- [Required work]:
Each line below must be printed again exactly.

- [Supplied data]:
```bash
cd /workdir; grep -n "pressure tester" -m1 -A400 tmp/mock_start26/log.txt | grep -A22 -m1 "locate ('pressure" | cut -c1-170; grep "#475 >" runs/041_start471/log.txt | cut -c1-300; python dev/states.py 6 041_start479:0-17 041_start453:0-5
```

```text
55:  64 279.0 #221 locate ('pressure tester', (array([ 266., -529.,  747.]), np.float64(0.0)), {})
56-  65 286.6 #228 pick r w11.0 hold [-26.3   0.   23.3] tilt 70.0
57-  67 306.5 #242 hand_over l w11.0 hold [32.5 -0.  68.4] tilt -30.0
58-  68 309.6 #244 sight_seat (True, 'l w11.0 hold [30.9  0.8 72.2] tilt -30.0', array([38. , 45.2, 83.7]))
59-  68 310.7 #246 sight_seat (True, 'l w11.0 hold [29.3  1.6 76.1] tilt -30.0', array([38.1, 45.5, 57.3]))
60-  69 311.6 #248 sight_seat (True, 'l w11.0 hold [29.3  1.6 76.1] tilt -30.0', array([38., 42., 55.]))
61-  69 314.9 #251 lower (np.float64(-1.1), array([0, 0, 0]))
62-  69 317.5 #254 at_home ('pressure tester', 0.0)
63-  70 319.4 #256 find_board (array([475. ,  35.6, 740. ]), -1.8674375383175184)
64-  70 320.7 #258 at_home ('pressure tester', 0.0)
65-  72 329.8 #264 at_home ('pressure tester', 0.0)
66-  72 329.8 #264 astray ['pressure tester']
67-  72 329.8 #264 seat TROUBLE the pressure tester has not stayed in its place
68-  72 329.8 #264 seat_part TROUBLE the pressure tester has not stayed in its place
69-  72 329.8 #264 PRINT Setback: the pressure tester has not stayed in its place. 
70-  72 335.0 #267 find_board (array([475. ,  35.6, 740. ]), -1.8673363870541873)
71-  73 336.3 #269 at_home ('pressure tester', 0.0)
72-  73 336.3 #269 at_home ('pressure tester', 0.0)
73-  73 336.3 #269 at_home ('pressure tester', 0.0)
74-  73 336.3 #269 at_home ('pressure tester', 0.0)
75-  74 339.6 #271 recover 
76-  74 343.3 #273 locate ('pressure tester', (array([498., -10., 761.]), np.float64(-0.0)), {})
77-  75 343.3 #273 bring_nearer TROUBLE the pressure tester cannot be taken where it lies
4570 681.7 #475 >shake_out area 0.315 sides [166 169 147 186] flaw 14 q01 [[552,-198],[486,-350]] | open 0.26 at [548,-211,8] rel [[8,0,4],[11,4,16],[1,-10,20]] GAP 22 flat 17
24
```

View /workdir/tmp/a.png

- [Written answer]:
```bash
cd /workdir; grep -n "pressure tester" -m1 -A400 tmp/mock_start26/log.txt | grep -A22 -m1 "locate ('pressure" | cut -c1-170; grep "#475 >" runs/041_start471/log.txt | cut -c1-300; python dev/states.py 6 041_start479:0-17 041_start453:0-5
```

```text
55:  64 279.0 #221 locate ('pressure tester', (array([ 266., -529.,  747.]), np.float64(0.0)), {})
56-  65 286.6 #228 pick r w11.0 hold [-26.3   0.   23.3] tilt 70.0
57-  67 306.5 #242 hand_over l w11.0 hold [32.5 -0.  68.4] tilt -30.0
58-  68 309.6 #244 sight_seat (True, 'l w11.0 hold [30.9  0.8 72.2] tilt -30.0', array([38. , 45.2, 83.7]))
59-  68 310.7 #246 sight_seat (True, 'l w11.0 hold [29.3  1.6 76.1] tilt -30.0', array([38.1, 45.5, 57.3]))
60-  69 311.6 #248 sight_seat (True, 'l w11.0 hold [29.3  1.6 76.1] tilt -30.0', array([38., 42., 55.]))
61-  69 314.9 #251 lower (np.float64(-1.1), array([0, 0, 0]))
62-  69 317.5 #254 at_home ('pressure tester', 0.0)
63-  70 319.4 #256 find_board (array([475. ,  35.6, 740. ]), -1.8674375383175184)
64-  70 320.7 #258 at_home ('pressure tester', 0.0)
65-  72 329.8 #264 at_home ('pressure tester', 0.0)
66-  72 329.8 #264 astray ['pressure tester']
67-  72 329.8 #264 seat TROUBLE the pressure tester has not stayed in its place
68-  72 329.8 #264 seat_part TROUBLE the pressure tester has not stayed in its place
69-  72 329.8 #264 PRINT Setback: the pressure tester has not stayed in its place. 
70-  72 335.0 #267 find_board (array([475. ,  35.6, 740. ]), -1.8673363870541873)
71-  73 336.3 #269 at_home ('pressure tester', 0.0)
72-  73 336.3 #269 at_home ('pressure tester', 0.0)
73-  73 336.3 #269 at_home ('pressure tester', 0.0)
74-  73 336.3 #269 at_home ('pressure tester', 0.0)
75-  74 339.6 #271 recover 
76-  74 343.3 #273 locate ('pressure tester', (array([498., -10., 761.]), np.float64(-0.0)), {})
77-  75 343.3 #273 bring_nearer TROUBLE the pressure tester cannot be taken where it lies
4570 681.7 #475 >shake_out area 0.315 sides [166 169 147 186] flaw 14 q01 [[552,-198],[486,-350]] | open 0.26 at [548,-211,8] rel [[8,0,4],[11,4,16],[1,-10,20]] GAP 22 flat 17
24
```

View /workdir/tmp/a.png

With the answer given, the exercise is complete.